*) Candra Ibrahim
UDARA dingin. Hujan beberapa hari ini di Batam, bukan saja menyebabkan luapan dan genangan hingga banjir di banyak tempat, tapi juga makin menarik-narikku ke tempat ngopi.
Di bilangan Nagoya, aku berhenti di sebuah kedai kopi, setelah anak keduaku menghentikan mobil di sebuah simpang empat yang ramai.
Kami duduk lalu memesan makanan berbeda. Aku pesan prata telur, anakku memesan nasi briyani. Minuman kami sama, teh tarik. Lho, mengapa bukan kopi? Sebab masih terlalu pagi buat perutku yang masih kosong. Riskan mengisi perut kosong dengan kopi. Lambungku bisa protes.
Sambil menghabiskan makanan, anakku bertanya.
“Ayah. Itu rencana LRT, jadi ya?”
“Insya Allah. Katanya tahun 2024 mulai dikerjakan,” jawabku.
Aku menjelaskan bahwa Kepala BP Batam HM Rudi pernah menjelaskan kepada masyarakat dalam musrenbang (musyawarah perencanaan pembangunan) bahwa Batam akan memiliki moda transportasi jenis light rail transit (LRT).
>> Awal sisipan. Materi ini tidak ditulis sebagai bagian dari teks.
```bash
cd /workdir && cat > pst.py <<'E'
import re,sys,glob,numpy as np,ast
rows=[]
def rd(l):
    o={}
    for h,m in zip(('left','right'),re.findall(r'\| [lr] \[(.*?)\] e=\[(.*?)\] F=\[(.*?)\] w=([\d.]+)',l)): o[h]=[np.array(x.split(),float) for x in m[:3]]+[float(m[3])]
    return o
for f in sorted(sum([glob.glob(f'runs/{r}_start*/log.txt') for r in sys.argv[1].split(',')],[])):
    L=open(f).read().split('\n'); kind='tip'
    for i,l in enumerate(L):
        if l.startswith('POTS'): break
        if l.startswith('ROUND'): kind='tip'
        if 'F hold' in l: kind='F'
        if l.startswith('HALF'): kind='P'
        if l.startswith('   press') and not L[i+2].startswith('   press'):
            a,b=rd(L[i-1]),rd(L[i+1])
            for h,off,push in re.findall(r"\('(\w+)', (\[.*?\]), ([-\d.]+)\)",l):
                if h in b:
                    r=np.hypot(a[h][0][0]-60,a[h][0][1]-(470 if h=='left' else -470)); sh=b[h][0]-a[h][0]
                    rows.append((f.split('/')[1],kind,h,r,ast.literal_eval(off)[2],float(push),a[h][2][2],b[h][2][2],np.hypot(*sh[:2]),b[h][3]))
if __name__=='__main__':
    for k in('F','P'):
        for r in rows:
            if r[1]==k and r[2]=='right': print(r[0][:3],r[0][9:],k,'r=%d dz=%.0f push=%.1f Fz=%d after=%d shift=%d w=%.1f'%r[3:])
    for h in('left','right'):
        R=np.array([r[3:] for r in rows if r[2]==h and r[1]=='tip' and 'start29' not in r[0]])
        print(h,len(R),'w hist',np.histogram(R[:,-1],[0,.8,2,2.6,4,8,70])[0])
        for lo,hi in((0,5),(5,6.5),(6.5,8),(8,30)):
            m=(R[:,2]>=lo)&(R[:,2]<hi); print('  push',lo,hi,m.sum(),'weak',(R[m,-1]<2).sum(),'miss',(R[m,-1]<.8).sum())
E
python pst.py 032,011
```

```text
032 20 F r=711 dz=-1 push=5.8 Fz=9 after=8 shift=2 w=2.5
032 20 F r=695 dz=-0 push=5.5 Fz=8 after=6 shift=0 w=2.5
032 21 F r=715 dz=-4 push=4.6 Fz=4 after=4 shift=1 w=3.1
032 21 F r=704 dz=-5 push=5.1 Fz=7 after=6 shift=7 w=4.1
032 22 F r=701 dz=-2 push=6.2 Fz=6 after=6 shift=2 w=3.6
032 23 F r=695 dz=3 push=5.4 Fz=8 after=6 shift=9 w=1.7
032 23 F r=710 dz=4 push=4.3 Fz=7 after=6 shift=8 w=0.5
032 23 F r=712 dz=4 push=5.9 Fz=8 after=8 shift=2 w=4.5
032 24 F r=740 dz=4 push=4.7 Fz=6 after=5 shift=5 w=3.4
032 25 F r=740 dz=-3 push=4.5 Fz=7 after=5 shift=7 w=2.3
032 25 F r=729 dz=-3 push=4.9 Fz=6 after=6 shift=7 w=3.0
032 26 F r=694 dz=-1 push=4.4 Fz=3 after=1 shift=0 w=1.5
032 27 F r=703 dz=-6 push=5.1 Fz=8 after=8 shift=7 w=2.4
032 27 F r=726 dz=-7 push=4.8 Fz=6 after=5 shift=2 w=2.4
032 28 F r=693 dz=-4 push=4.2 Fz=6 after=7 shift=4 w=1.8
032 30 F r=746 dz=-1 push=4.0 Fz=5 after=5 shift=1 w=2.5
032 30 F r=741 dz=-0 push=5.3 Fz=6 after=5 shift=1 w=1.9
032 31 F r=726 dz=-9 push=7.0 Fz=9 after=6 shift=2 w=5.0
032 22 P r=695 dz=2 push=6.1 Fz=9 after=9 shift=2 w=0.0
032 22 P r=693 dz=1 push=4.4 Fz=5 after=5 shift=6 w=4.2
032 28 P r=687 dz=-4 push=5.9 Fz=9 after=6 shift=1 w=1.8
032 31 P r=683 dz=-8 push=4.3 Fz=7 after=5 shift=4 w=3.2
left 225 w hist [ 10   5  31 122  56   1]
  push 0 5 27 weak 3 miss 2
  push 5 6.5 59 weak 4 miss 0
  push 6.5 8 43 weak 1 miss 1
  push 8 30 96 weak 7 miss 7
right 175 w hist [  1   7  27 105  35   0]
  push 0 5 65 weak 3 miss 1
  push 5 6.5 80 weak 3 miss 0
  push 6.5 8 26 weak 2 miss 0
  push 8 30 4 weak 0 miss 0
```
Menurut HM Rudi, rencananya, konstruksi LRT akan dimulai tahun 2024 dengan satu trase dulu, yakni Bandara-Sekupang melewati Batam Center. Stasiun antaranya ada di seberang Mega Mall dan Fly Over Laluan Madani (dulunya Simpang Jam). Trase berikutnya, Batuampar-Bandara.
LRT ini sedikit berbeda dengan mass rapid transit (MRT). Secara sederhana, LRT seluruhnya berjalan di atas permukaan bumi, di atas tonggak-tonggak beton yang dipasangi rel, sementara MRT sebagian masuk ke perut bumi (terowongan), membelah bukit, dan sebagian di permukaan. Kapasitasnya juga beda, MRT lebih banyak bisa memuat manusia, bisa 6 gerbong, sementara LRT lebih sedikit sekali angkut.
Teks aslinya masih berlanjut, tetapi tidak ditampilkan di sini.